9/6- I get home from work and my mom says she hasn’t moved all day didn’t even get up for water which is highly unusual for her. She has always loved water and would always drink a boatload. I said ok she needs another round of fluids. I say her name but she doesn’t even lift her head up. I go pick her head up and it just falls back down. I syringe water to her and her other meds (from the ER visit earlier in the week) and keep her appointment at the regular vet for next week in mind. She fights me as usual for giving her the meds and the food/water. I then pick her up to place her in my lap and a huge gob of blood falls out of her, she was peeing as I was holding her. I freak out and wrap her in a towel and back to the ER. They take her right away-she let’s out a large loud howling meow as we go in and she’s breathing fast. Vet comes in and says she’s dying, recommends euthanasia, says she looks like she had some type of stroke and this seems neurological. I said no. Give her fluids and get her blood work see what her kidney values are. She says ok we will try to stabilize her. I’m crying on the phone to my parents and sister. My sister works in healthcare and said maybe see if they can get her stable and we can bring her back home, go to the regular vet tomorrow. I agree. Nurse comes in with a $5k estimate for all this stuff and I said no I only want fluids and blood work, see how she does with that. New estimate comes back and includes oxygen tank. Fine ok. All of a sudden dr comes in and says her heart and blood pressure were too low for bloodwork and her glucose has dropped. She’s in critical state and dying. I said I want to see her.

They wheel her in and her eyes look bright and alert. She tries to meow at me and nothing comes out. The vet (who seemed kinda bitchy to me) listened to her heart and said her heart is slowing, do you want to end her suffering now. I’m crying nonstop thinking in my mind what if she can bounce back from this like she has so many times before?

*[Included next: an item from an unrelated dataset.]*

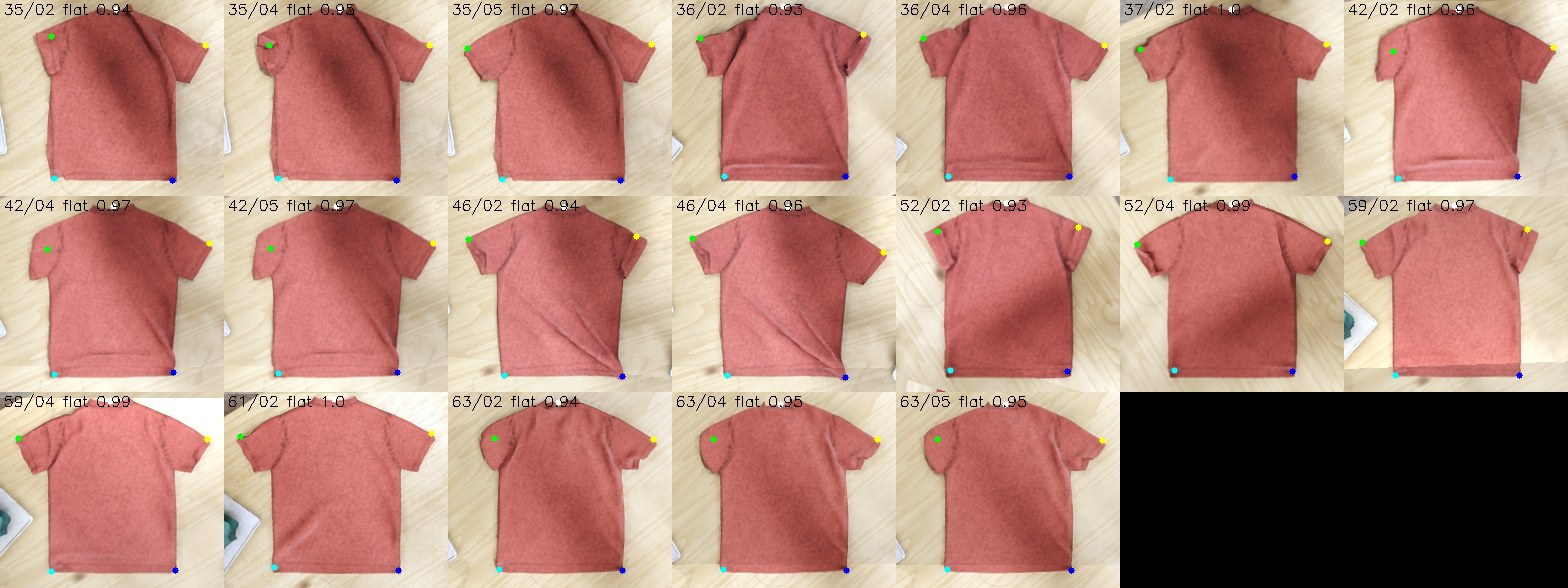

What if she’s wrong about her like they were with our min pin? What do I do? I’m so scared. My sister is on the phone with me while on her way to the ER. The vet is pressuring me to make a decision. I grab her little mittens and see her trying to meow but nothing comes out. She’s so thin and a million things runs through my mind. I nod my head and say yes let her go. The vet already had the meds in her pocket I guess, because she instantly injected the stuff, didn’t even give me a second to protest my sister was on the phone saying she’s doing it now she’s doing it now? And I said wait to the vet but she didn’t stop, she injected the first syringe then the second. Not even 5seconds later my baby was gone and I grabbed her lifeless body and began whaling. I was devastated. I instantly regretted my decision I felt like I was letting the vet bully me into a decision. I keep thinking I could have gotten her to bounce back. Her eyes weren’t half lidded like previous animals we had to put to sleep, her eyes were fully open and even though she was nearly completely blind I think her attempts at meowing were because she knew I was there. I feel like I failed her like I didn’t try hard enough. I feel such guilt and remorse. I feel pain and sick to my stomach. I want to **** myself. I don’t want exist anymore. I feel like a horrible person. I feel like I selfishly cut her life short. What if it had been an instance like my dog? Was she misdiagnosed and would recover in a day or two? She was such an amazing cat. She was so mischievous and smart, always bouncing back from everything.

I don’t want to move or do anything. I don’t even want to think. My heart hurts like I cannot express. My baby I’ve had all my 20s and nearly all my 30s is gone. She will never greet me at the steps anymore. She will never sassy meow me anymore. She will never paw at my face anymore. She will never cry for food anymore. She will never paw at my hand to lift the blanket for her anymore. I took her time from her and I hate myself. I hate myself so much right now. I don’t know what to do. Why didn’t I stick to my determination to just stabilize her and being her home? Why did I let this vet convince me to euthanize her?